Kirkus Reviews QR Code
THE STRANGER NEXT DOOR by Amélie Nothomb

THE STRANGER NEXT DOOR

by Amélie Nothomb

Pub Date: Jan. 1st, 1998
ISBN: 0-8050-4841-3
Publisher: Henry Holt

Country life and neighborliness are fat targets in this savage little story, the US debut for young Brussels-based Nothomb, whose previous five novels have won acclaim in France. êmile Hazel, retired high-school classics teacher, relocates to the south of France with his wife Juliette, to what is for them a dream house, isolated and picturesque, and thus in every way the antithesis of their former city lives. On their second day of bliss, however, a knock on the door gives them a jolt, as their only neighbor, the grotesquely obese Dr.
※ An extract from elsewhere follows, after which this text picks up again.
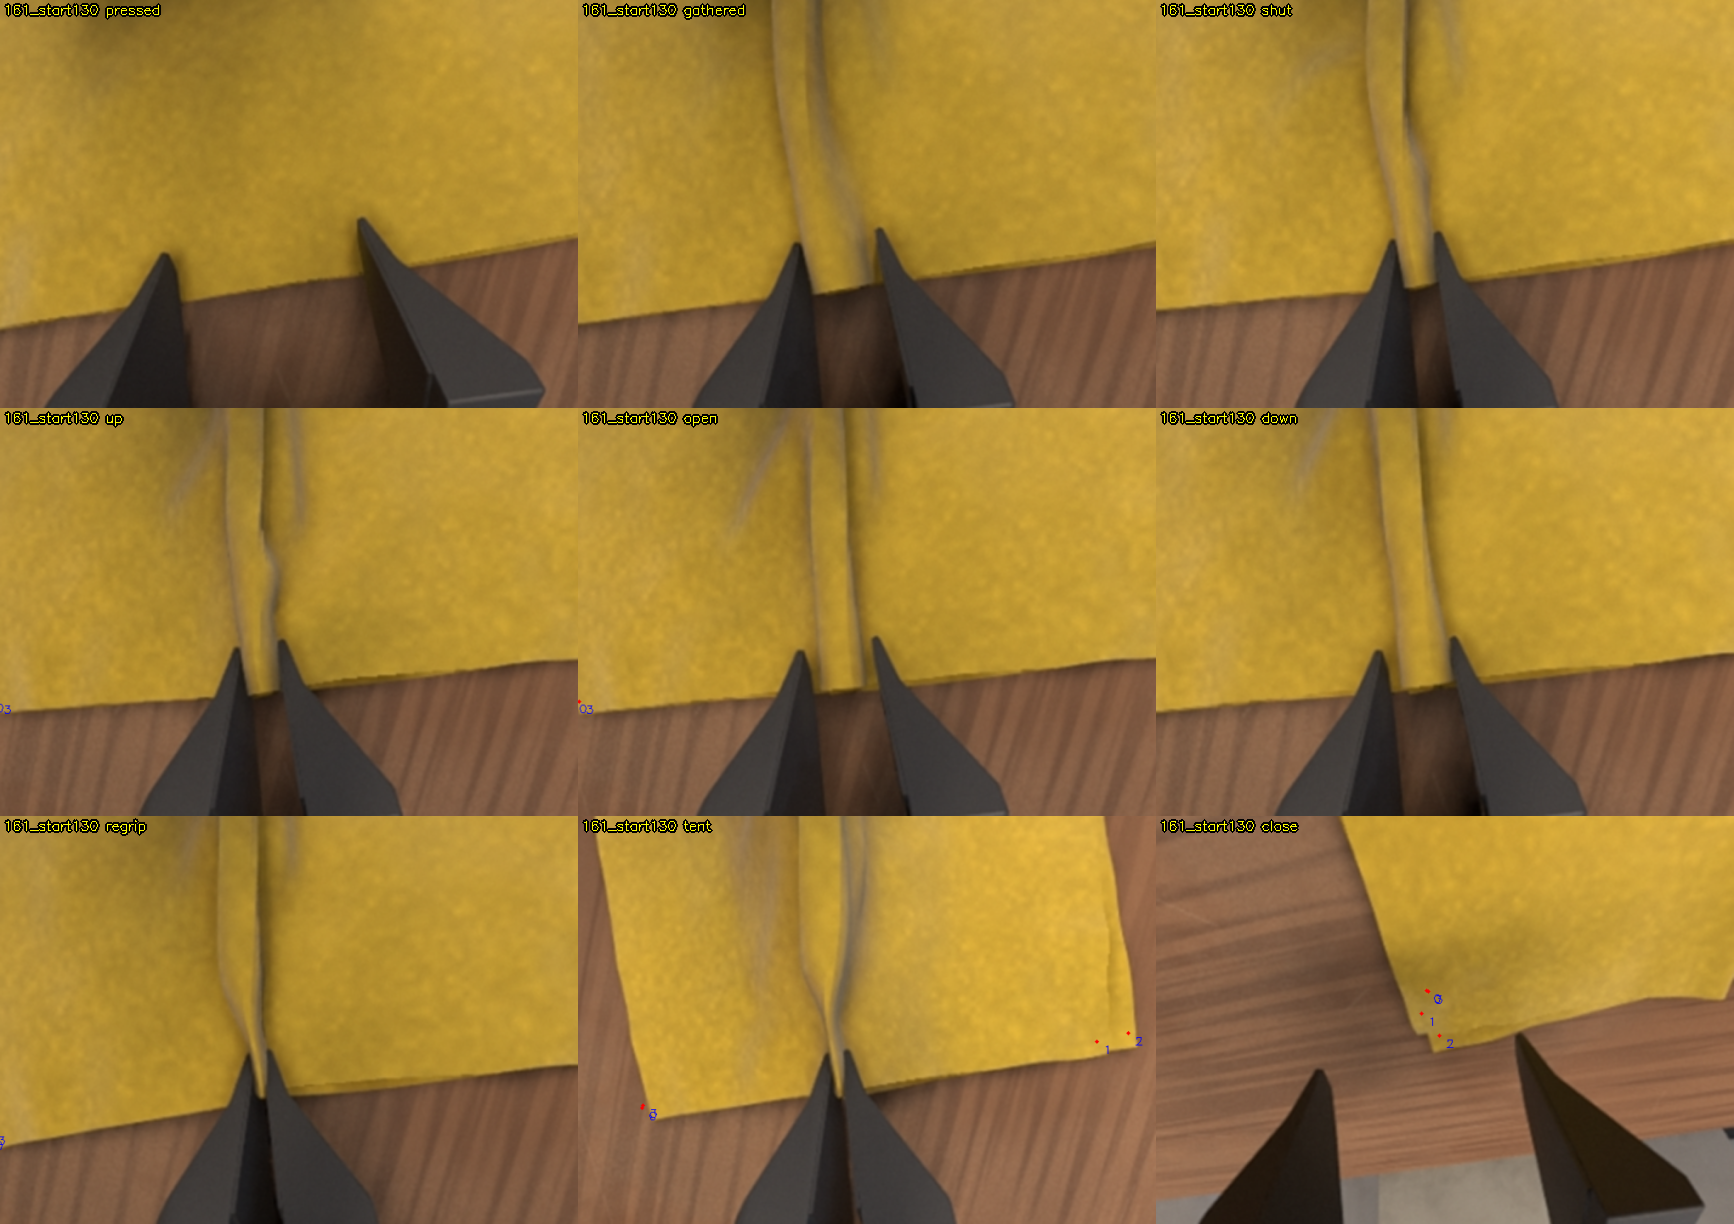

Bernardin, barges in for a cup of coffee. He stays for hours but won't converse, answering questions mostly in monosyllables. He proceeds to drop by punctually every day thereafter, with no change in attitude, forcing the Hazels to try a range of futile tactics to deter him. Even second-guessing fails: A dinner invitation to Bernardin and his wife, whom at first he steadfastly refuses to bring with him, results in a memorable evening as a bloated parody of a woman (nicknamed ``the cyst'' by her hosts) accompanies Bernardin and makes a meal of the chocolate sauce meant for dessert. The neighbor's solo visits continue, until finally êmile resorts to plain rudeness and shoves him violently out the door. The doctor does not return, but soon after a bout of insomnia allows êmile to rescue his neighbor from a suicide attempt, an act that binds them together in increasingly mysterious ways as the rescuer comes to realize the cruelty in his original gesture—and to make amends in a way that reveals alarming, unsuspected elements of his personality. This isn't the first time that the veneer of civilization has been stripped away to show monstrous urges beneath, but the tables turn here in a particularly eerie, chilling manner, in a combination of psychological astuteness and considerable craftsmanship.